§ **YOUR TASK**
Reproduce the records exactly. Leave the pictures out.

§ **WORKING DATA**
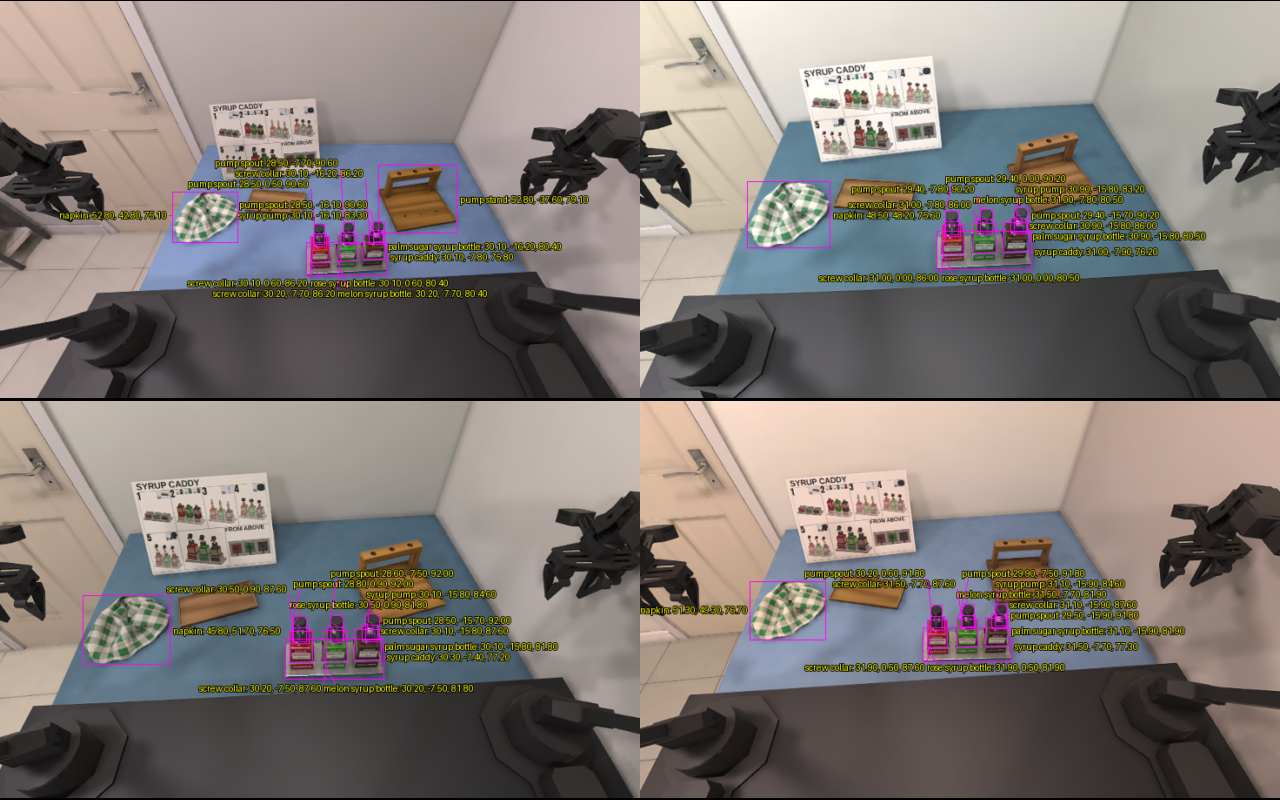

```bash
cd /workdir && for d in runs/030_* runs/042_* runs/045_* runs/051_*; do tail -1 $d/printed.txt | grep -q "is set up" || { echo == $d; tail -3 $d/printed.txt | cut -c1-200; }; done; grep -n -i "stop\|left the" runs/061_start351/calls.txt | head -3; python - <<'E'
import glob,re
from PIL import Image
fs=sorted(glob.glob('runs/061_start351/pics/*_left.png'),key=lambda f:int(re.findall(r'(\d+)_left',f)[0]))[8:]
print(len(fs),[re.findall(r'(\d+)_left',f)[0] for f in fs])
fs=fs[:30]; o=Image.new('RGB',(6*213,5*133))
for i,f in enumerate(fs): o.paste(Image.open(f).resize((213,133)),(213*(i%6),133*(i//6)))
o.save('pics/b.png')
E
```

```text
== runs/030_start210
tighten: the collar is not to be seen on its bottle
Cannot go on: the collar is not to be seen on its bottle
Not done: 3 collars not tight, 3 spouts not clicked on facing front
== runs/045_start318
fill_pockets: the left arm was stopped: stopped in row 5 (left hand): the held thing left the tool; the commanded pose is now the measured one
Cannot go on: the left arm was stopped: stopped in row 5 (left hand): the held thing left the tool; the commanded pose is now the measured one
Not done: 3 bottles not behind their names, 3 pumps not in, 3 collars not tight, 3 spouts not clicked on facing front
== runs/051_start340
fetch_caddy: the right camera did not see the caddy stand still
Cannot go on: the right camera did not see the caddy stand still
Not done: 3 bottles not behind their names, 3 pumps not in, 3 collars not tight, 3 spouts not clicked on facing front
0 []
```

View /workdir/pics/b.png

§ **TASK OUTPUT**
```bash
cd /workdir && for d in runs/030_* runs/042_* runs/045_* runs/051_*; do tail -1 $d/printed.txt | grep -q "is set up" || { echo == $d; tail -3 $d/printed.txt | cut -c1-200; }; done; grep -n -i "stop\|left the" runs/061_start351/calls.txt | head -3; python - <<'E'
import glob,re
from PIL import Image
fs=sorted(glob.glob('runs/061_start351/pics/*_left.png'),key=lambda f:int(re.findall(r'(\d+)_left',f)[0]))[8:]
print(len(fs),[re.findall(r'(\d+)_left',f)[0] for f in fs])
fs=fs[:30]; o=Image.new('RGB',(6*213,5*133))
for i,f in enumerate(fs): o.paste(Image.open(f).resize((213,133)),(213*(i%6),133*(i//6)))
o.save('pics/b.png')
E
```

```text
== runs/030_start210
tighten: the collar is not to be seen on its bottle
Cannot go on: the collar is not to be seen on its bottle
Not done: 3 collars not tight, 3 spouts not clicked on facing front
== runs/045_start318
fill_pockets: the left arm was stopped: stopped in row 5 (left hand): the held thing left the tool; the commanded pose is now the measured one
Cannot go on: the left arm was stopped: stopped in row 5 (left hand): the held thing left the tool; the commanded pose is now the measured one
Not done: 3 bottles not behind their names, 3 pumps not in, 3 collars not tight, 3 spouts not clicked on facing front
== runs/051_start340
fetch_caddy: the right camera did not see the caddy stand still
Cannot go on: the right camera did not see the caddy stand still
Not done: 3 bottles not behind their names, 3 pumps not in, 3 collars not tight, 3 spouts not clicked on facing front
0 []
```

View /workdir/pics/b.png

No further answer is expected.